Mary McCaslin – „Prairie In The Sky“ (Philo 1975)

In unserer aktuellen Ausgabe - und in Auszügen auf dieser Website - finden Sie wieder eine Auswahl von Alben, die sträflich übergangen werden, wenn es um die Kanonisierung von Back-Katalogen geht.

Mary McCaslin
Mary McCaslin – „Prairie In The Sky“

Die dritte Auswahl von Alben, die sträflich übergangen werden, wenn es um die Kanonisierung von Back-Katalogen geht, finden Sie in unserer aktuellen Ausgabe. Platten, die für gewöhnlich nicht von den Radarfallen der Kritiker entdeckt wurden und es doch allemal wert sind, gewürdigt zu werden. Und zwar von Wolfgang Doebeling. Wir stellen in den nächsten Tagen in loser Folge einige dieser vergessenen Meisterwerke vor.

Mary McCaslin – „Prairie In The Sky“ (Philo 1975)

Zwei glückliche Umstände waren es, die aus Mary McCaslin, zuvor mädchenhafte Interpretin manierlicher Beatles– und Supremes-Hits, eine unverwechselbare Künstlerin machten. Zuerst traf sie bei einem Folk-Festival Jim Ringer, dessen Storyteller-Realismus sie ebenso beeindruckte wie seine Virilität. Gemeinsam gingen sie fortan durchs Leben, Songs schreibend und performierend. Zum Zweiten begab es sich, dass in Vermont ein Label gegründet wurde, dessen Credo nur für selbstverständlich hält, wer das Musikgeschäft nicht kennt: „Philo encourages the artist to assume full creative control of his or her album.“ So steht es nicht nur auf den Philo-LPs, dieser Selbstverpflichtung kam das Label nach.

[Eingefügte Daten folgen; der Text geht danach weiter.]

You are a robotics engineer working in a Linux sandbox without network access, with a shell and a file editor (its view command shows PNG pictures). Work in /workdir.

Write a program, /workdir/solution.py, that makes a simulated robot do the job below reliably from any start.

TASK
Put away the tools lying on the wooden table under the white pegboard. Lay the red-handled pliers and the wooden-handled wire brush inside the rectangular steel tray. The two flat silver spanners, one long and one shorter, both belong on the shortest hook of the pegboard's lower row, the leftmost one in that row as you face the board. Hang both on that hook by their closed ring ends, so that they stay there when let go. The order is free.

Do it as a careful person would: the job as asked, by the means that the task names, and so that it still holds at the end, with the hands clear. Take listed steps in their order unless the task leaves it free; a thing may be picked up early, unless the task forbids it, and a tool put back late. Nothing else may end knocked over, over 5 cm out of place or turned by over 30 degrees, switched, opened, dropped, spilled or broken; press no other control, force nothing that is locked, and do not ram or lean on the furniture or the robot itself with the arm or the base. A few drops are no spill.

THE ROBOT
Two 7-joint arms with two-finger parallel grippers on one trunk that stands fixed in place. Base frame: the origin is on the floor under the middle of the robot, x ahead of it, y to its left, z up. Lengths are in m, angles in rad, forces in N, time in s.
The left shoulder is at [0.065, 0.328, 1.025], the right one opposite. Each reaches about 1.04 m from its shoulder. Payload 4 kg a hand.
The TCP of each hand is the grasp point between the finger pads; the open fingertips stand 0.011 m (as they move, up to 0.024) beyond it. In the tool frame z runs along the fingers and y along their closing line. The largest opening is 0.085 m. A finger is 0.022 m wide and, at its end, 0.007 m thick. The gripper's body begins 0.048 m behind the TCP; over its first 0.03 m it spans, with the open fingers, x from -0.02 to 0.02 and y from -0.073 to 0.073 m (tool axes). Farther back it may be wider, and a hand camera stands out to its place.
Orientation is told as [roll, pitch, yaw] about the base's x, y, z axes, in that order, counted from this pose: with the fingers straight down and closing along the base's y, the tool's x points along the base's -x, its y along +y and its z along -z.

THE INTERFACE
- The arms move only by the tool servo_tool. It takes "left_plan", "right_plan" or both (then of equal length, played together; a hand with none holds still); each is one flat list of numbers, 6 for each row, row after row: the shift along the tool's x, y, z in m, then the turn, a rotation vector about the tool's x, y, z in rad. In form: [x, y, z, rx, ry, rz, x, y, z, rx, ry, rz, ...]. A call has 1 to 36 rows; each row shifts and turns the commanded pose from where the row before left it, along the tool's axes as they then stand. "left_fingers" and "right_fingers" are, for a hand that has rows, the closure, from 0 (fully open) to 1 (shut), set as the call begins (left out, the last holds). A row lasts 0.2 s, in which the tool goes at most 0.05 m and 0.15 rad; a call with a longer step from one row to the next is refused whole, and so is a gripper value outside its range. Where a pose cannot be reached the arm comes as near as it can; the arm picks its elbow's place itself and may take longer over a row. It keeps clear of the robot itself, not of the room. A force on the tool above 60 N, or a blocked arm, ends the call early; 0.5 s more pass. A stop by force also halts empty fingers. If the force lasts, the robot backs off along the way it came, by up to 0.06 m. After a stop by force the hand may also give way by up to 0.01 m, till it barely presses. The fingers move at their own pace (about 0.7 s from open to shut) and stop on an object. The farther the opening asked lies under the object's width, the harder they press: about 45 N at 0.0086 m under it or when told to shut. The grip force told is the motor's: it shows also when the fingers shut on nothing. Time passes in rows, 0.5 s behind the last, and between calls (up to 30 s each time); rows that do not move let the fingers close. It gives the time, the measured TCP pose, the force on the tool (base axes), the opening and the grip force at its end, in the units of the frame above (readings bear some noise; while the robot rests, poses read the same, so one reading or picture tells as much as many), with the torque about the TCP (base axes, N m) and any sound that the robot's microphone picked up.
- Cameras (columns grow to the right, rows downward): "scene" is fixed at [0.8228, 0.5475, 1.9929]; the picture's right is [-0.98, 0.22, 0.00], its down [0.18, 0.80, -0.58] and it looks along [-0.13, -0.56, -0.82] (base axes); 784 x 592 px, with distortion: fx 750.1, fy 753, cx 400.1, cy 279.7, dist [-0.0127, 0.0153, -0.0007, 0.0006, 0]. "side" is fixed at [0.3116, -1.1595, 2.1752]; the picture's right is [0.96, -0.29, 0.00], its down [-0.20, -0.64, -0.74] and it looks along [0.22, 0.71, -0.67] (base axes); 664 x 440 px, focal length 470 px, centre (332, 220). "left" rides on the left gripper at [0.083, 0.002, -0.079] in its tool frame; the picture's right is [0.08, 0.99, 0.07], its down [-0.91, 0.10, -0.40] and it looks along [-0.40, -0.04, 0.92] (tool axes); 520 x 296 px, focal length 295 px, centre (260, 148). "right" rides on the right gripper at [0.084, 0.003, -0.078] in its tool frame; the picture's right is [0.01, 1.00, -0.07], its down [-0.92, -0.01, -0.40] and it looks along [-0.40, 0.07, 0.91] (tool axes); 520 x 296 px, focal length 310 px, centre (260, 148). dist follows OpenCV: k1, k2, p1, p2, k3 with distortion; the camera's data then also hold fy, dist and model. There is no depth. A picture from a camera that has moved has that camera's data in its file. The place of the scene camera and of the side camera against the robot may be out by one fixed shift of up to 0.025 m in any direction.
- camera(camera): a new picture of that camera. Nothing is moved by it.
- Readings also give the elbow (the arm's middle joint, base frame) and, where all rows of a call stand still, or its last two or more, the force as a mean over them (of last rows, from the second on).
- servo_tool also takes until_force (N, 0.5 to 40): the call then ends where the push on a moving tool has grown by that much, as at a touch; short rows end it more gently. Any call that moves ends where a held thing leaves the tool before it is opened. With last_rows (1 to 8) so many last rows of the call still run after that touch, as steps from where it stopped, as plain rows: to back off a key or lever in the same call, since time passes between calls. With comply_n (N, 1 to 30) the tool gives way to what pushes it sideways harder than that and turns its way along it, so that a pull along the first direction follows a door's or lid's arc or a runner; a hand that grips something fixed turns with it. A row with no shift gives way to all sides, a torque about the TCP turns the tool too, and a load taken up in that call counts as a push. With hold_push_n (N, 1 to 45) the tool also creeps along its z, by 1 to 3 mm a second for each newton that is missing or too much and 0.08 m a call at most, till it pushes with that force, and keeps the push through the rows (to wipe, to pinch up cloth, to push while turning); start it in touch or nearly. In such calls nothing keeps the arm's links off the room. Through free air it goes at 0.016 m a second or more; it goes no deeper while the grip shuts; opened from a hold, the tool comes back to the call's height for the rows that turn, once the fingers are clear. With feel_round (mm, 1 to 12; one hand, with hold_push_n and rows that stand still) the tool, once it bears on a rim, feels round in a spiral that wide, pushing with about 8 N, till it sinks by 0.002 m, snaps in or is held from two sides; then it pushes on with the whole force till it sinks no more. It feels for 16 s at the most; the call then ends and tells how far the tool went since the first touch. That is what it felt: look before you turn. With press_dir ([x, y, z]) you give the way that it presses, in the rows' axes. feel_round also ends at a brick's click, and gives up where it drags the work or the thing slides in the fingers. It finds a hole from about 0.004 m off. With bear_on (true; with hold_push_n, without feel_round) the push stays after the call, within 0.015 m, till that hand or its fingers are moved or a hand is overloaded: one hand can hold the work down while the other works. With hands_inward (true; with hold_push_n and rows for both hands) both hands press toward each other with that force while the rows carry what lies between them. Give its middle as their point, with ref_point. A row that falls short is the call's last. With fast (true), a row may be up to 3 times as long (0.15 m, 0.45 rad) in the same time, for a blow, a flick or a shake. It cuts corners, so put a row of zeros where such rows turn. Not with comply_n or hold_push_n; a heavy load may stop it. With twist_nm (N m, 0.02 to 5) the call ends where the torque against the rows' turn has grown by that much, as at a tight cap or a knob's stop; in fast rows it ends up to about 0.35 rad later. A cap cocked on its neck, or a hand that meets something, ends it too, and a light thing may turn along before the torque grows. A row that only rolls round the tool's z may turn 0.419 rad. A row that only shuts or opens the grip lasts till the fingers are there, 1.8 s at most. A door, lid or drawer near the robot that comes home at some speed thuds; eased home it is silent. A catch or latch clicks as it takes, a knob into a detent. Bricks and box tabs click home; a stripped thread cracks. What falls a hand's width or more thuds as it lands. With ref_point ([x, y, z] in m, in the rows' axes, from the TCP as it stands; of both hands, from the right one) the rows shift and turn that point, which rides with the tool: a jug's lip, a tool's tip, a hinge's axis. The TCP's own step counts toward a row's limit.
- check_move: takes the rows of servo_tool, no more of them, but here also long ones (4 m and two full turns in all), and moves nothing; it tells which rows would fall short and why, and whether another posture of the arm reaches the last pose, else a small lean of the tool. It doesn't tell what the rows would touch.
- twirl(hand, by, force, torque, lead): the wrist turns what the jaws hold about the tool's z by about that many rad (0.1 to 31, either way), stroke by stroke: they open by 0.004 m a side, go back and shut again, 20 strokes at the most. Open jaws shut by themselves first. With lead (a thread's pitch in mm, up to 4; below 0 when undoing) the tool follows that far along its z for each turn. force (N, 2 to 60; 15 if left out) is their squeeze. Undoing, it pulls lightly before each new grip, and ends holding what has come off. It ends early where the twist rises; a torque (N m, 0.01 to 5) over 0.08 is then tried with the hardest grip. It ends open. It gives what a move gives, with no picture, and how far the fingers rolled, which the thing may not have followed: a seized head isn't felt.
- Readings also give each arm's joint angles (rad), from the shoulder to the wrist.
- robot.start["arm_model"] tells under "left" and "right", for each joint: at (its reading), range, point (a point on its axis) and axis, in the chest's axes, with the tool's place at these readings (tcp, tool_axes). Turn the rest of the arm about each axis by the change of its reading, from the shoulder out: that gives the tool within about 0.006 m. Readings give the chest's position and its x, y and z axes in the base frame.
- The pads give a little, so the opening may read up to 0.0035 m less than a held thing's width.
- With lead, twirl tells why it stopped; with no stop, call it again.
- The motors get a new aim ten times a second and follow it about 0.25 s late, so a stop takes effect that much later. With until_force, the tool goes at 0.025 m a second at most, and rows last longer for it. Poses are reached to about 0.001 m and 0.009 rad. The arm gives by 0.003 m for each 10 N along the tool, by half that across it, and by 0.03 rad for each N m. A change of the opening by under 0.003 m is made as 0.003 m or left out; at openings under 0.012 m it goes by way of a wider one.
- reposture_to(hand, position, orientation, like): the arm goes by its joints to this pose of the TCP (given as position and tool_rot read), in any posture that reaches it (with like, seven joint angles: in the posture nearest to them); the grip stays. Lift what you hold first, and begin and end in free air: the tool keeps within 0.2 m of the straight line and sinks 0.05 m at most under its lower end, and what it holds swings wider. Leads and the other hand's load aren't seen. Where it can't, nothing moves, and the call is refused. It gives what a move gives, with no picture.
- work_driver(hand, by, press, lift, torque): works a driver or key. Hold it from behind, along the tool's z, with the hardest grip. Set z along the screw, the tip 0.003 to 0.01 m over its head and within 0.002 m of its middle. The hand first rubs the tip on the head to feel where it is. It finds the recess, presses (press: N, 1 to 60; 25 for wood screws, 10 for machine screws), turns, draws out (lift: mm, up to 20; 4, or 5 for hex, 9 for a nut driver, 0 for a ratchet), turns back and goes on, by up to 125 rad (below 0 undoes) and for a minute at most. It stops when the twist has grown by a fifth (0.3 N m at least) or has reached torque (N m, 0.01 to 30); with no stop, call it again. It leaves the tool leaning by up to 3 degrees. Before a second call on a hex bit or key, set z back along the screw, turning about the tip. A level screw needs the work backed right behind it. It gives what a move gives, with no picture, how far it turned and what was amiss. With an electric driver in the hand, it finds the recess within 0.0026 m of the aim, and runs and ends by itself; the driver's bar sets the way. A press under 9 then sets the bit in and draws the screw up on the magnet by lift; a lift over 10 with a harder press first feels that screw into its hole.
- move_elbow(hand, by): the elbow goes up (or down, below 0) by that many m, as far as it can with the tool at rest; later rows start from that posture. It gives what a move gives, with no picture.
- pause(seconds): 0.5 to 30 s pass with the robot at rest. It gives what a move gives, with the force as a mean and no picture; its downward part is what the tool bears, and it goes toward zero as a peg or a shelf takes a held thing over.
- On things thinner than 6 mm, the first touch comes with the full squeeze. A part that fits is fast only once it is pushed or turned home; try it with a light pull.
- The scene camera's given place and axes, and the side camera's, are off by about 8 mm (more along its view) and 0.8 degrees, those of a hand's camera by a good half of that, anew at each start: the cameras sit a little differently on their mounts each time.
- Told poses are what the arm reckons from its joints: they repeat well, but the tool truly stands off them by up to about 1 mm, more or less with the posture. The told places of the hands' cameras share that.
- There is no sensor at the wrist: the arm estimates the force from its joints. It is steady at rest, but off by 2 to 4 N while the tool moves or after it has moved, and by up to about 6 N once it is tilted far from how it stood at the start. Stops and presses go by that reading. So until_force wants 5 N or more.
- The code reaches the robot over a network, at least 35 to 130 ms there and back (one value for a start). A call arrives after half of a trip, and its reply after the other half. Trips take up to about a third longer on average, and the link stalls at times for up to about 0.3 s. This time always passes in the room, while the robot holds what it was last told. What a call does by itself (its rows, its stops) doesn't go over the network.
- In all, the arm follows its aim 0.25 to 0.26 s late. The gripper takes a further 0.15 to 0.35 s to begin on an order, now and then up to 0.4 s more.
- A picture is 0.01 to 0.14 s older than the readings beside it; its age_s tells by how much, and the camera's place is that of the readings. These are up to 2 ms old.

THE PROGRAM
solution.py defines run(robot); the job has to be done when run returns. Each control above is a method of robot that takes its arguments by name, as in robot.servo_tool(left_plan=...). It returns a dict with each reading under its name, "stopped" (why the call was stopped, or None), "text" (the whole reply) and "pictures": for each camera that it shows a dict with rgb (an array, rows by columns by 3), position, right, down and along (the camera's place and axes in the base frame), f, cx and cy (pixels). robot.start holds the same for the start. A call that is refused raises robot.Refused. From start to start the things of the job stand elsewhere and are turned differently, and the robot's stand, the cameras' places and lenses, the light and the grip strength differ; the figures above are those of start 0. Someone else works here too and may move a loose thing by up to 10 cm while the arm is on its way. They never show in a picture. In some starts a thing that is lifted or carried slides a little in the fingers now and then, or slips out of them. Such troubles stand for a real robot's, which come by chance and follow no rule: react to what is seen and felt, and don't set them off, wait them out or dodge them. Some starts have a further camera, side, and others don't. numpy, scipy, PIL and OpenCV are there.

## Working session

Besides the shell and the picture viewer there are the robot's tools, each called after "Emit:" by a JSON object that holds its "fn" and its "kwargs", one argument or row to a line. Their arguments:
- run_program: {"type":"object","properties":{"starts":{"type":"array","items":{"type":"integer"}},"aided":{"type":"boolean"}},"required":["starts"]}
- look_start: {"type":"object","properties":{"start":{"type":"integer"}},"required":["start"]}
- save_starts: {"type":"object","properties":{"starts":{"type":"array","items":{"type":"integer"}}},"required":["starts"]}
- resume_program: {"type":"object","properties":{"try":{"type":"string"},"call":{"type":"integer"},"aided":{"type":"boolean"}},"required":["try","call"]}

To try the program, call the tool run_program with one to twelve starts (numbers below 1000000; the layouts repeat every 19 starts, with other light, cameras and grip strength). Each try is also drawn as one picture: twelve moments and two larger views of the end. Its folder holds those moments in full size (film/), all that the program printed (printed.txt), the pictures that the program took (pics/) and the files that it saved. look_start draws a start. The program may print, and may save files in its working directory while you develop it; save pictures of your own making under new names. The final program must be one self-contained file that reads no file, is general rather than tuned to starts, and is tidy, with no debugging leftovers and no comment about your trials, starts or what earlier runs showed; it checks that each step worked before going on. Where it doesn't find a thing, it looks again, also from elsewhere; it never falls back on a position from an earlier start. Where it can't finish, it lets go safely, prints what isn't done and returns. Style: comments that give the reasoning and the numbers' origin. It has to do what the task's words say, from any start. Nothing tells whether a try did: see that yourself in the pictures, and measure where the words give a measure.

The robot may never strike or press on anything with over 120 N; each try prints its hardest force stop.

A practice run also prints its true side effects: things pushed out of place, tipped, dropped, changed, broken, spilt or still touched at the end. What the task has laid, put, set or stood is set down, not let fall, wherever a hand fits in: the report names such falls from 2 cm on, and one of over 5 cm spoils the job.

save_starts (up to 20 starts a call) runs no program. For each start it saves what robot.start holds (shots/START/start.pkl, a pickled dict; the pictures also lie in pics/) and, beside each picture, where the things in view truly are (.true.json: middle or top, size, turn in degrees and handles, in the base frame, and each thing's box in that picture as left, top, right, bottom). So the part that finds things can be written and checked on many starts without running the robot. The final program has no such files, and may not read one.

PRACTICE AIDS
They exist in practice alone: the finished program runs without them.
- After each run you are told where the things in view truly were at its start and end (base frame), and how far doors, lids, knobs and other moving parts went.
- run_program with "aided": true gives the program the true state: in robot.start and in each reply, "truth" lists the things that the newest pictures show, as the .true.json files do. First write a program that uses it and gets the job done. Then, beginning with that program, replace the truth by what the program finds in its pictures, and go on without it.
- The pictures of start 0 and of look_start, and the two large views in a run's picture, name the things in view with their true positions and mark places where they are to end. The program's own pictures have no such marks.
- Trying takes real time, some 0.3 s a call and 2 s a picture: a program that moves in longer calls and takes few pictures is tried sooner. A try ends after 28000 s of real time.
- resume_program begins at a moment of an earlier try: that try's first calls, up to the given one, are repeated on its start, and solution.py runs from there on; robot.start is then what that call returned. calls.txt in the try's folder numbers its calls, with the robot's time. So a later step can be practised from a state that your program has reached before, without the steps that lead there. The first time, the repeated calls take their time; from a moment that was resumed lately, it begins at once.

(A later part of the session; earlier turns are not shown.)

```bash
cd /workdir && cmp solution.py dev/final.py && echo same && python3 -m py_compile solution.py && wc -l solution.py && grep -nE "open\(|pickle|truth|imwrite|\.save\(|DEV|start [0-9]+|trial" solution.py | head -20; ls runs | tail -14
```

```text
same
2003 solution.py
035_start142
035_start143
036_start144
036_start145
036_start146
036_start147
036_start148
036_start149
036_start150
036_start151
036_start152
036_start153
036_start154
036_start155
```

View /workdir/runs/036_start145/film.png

McCaslin und Ringer nutzten den Freiraum für Song-Zyklen über den Freiheitsgedanken der Pioniere, über historische Begebenheiten und fiktive Figuren. „Way Out West“ hieß Marys Philo-Debüt, noch akustisch-folky, indes von derselben Sorte verwegener Songs bevölkert, die auch das nachfolgende, musikalisch ausgereiftere und per Pedal-Steel countryfizierte „Prairie In The Sky“ zu einem solchen Vergnügen machen. Patsy Montana und die Girls Of The Golden West mögen einst vorausgeritten sein, doch Mary McCaslin erhebt das Western-Storytelling zur Kunst. „Ballad Of Weaverville“, die wundervoll wärmend gesungene Geschichte eines Gamblers, der eine Goldgräberstadt ausnimmt und dabei auch die Erzählerin gewinnt, weil diese dem geliebten Falschspieler ein As zusteckt, ist dafür der schönste Beleg. „Ghostriders In The Sky“, die Mahnung aus dem Jenseits, wird dramatisiert, „My Love“, Marty Robbins’ Ode an die unberührte Natur, besticht durch wortkarge Schlichtheit, high and lonesome.